A microswitch may be employed to detect that the lugs 38 have rotated to align with vertical groove portions 37 before the sharp rise in motor current is detected to allow controller 60 to determine whether the mechanism has properly moved to the unlocked condition. In the event that the motor current rises before the lugs 38 have aligned with groove portions 37 the controller backs up the motor and tries a number of times to unlock the lock. Repeated failure will cause indication of an error condition.

The controller 60 includes a power storage device such as a battery or super-capacitor to enable fail safe operation. When operating in fail safe mode, in the event that power is cut to controller and the locking mechanism is in the locked condition, the controller uses power stored in the power storage device to move the locking mechanism to the unlocked condition.

It can be seen that embodiments of the invention have at least one of the following advantages:

• • The locking mechanism mounted below floor level does not include any electrical driving parts such as an electric motor. Therefore, these parts are not susceptible to damage by way of ingress of water or other liquids which may be present on the floor.
  • The locking fingers of the mechanism are positively driven from the retracted position to the extended position and from the extended position back to the retracted position to provide reliable operation of the lock.

Any reference to prior art contained herein is not to be taken as an admission that the information is common general knowledge, unless otherwise indicated.

Finally, it is to be appreciated that various alterations or additions may be made to the parts previously described without departing from the spirit or ambit of the present invention.

Claims

1. A door locking installation comprising: a locking mechanism mounted below floor level in association with a door and including a locking element which is moveable between a retracted position and an extended position;an electrically powered actuator which is arranged to drive the locking mechanism by way of a mechanical linkage;the mechanical linkage separates the actuator from the locking mechanism; andwherein the actuator is mounted above floor level.

2. A door locking installation according to claim 1 wherein the mechanical linkage includes a flexible drive cable mounted in a flexible sheath.

3. A door locking installation according to claim 2 wherein the flexible drive cable is arranged to rotate within the flexible sheath.

4. A door locking installation according to claim 1 further including a power storage device to provide power to the lock in the event that mains power is lost.

5. A door locking installation according to claim 4 which is arranged to move the lock to an unlocked condition in the event that mains power is lost.

6. A locking mechanism which is arranged for mounting below floor level in association with a door including: a housing;a locking element is mounted in the housing and is associated with a threaded element;rotation of the threaded element causes movement of the locking element between a retracted position and an extended position.

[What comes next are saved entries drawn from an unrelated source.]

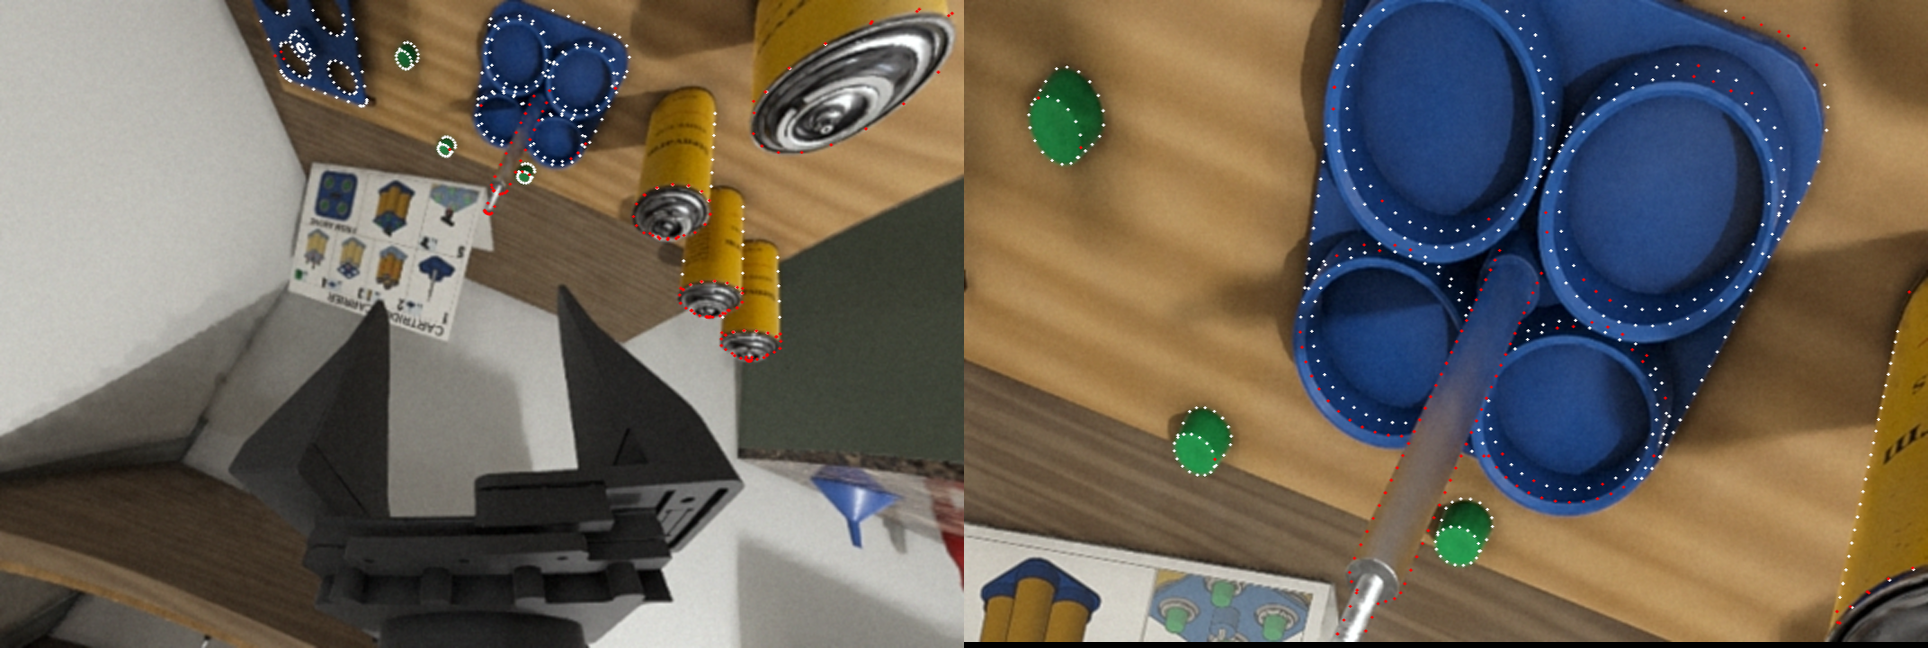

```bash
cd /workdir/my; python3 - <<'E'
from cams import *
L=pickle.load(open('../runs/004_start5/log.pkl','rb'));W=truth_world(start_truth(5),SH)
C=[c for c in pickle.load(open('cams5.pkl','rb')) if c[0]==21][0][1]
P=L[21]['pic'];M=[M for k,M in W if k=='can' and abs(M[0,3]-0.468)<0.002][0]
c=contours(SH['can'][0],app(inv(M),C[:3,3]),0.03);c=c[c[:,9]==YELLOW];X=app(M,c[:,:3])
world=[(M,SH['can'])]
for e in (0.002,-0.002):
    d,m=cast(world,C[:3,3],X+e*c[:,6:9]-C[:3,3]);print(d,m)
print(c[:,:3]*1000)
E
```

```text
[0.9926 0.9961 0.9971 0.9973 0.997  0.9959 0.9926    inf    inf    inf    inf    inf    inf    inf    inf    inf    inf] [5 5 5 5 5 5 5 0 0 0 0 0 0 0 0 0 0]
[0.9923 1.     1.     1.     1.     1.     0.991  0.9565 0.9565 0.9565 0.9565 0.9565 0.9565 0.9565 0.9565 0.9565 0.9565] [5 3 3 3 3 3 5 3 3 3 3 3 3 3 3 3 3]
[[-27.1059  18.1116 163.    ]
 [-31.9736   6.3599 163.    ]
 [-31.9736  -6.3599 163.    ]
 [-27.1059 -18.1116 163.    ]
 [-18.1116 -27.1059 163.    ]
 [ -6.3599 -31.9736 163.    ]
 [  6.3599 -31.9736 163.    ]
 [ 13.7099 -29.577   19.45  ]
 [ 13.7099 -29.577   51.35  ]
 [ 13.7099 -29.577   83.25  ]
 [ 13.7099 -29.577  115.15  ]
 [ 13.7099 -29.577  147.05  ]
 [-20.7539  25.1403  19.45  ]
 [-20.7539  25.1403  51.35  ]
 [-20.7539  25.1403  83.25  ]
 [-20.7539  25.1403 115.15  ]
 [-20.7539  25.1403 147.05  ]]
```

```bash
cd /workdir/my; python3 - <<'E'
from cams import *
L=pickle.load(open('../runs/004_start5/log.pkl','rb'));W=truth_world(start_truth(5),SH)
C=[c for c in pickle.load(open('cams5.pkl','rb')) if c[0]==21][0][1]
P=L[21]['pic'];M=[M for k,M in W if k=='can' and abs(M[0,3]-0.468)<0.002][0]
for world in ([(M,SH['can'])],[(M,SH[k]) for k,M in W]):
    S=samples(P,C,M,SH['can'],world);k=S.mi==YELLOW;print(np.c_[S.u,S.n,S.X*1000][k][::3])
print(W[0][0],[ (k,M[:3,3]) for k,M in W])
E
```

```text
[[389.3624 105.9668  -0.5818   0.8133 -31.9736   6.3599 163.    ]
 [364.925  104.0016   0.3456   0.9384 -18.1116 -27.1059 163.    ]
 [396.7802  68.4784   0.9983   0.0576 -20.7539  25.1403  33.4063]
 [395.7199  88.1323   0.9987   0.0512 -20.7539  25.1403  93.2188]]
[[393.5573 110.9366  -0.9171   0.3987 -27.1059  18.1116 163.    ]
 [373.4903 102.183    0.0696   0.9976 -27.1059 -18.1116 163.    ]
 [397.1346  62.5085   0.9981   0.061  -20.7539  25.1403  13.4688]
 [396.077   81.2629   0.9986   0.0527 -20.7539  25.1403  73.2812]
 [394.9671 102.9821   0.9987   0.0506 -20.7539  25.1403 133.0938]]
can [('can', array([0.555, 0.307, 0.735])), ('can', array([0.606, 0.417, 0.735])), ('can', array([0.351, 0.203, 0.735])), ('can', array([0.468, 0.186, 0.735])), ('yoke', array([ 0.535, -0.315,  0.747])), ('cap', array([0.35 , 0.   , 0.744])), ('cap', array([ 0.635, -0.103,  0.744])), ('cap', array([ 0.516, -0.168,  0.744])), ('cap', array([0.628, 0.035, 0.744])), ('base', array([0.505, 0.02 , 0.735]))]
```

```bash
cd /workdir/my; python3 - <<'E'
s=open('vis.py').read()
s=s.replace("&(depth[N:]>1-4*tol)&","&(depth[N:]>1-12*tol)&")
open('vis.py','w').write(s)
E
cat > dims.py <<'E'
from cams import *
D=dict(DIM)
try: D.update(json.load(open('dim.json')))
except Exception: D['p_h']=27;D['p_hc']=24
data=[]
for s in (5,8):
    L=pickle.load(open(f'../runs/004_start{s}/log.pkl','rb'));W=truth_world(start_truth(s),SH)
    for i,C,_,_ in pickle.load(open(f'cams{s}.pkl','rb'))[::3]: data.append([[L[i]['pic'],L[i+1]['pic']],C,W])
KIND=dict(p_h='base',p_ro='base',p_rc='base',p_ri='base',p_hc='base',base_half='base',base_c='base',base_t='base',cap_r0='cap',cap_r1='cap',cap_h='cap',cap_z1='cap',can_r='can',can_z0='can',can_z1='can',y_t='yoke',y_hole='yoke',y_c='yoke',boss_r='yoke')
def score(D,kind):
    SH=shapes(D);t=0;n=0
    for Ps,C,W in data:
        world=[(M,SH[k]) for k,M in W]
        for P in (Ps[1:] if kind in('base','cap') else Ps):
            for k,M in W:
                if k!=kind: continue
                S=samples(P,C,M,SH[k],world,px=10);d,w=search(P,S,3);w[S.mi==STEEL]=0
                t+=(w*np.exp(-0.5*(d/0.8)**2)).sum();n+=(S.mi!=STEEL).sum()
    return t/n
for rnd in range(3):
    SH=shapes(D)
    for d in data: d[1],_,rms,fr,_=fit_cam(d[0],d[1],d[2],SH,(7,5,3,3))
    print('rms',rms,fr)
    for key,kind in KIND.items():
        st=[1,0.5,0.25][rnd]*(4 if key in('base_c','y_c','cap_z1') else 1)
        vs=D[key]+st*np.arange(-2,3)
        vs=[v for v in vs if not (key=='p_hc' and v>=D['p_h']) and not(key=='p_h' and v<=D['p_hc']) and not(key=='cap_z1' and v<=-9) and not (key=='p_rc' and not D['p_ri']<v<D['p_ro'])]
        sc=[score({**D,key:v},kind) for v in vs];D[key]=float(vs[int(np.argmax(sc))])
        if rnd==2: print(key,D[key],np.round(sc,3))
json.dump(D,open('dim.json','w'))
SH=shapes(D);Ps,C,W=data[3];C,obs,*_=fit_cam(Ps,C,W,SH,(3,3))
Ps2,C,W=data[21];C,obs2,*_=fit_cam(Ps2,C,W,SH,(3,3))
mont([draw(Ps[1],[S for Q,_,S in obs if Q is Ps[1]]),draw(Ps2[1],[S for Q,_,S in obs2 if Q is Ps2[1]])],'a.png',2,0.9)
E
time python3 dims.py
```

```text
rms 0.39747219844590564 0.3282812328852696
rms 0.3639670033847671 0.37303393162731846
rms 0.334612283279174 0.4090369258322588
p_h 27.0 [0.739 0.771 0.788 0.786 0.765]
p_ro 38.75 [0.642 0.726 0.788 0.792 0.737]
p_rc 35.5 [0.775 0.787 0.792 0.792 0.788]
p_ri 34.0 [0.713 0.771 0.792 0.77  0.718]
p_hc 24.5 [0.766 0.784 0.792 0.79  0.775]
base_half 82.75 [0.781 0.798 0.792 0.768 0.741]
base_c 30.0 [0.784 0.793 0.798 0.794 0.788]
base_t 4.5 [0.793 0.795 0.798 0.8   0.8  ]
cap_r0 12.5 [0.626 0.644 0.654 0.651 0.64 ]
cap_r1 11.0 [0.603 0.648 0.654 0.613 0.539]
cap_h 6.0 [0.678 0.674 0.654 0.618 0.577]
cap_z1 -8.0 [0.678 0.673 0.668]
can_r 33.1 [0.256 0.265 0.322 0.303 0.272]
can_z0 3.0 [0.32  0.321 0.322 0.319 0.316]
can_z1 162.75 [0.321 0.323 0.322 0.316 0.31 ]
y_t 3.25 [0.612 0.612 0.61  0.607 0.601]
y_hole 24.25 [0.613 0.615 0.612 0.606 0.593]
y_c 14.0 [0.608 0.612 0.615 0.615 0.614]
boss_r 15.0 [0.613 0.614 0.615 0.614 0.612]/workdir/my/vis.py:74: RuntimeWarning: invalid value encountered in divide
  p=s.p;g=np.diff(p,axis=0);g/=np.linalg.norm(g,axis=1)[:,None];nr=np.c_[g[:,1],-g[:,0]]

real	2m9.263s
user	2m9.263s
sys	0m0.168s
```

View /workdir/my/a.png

7. A locking mechanism according to claim 6 wherein the locking element includes two projecting fingers.

8. A locking mechanism according to claim 6 wherein, when in the extended position, the locking element is arranged to rotate between a first position and a second position.

9. A locking mechanism according to claim 8 wherein the housing includes guide means which controls rotational movement of the locking element.

10. A locking mechanism according to claim 9 wherein the guide means includes grooves provided on the inside surface of the housing.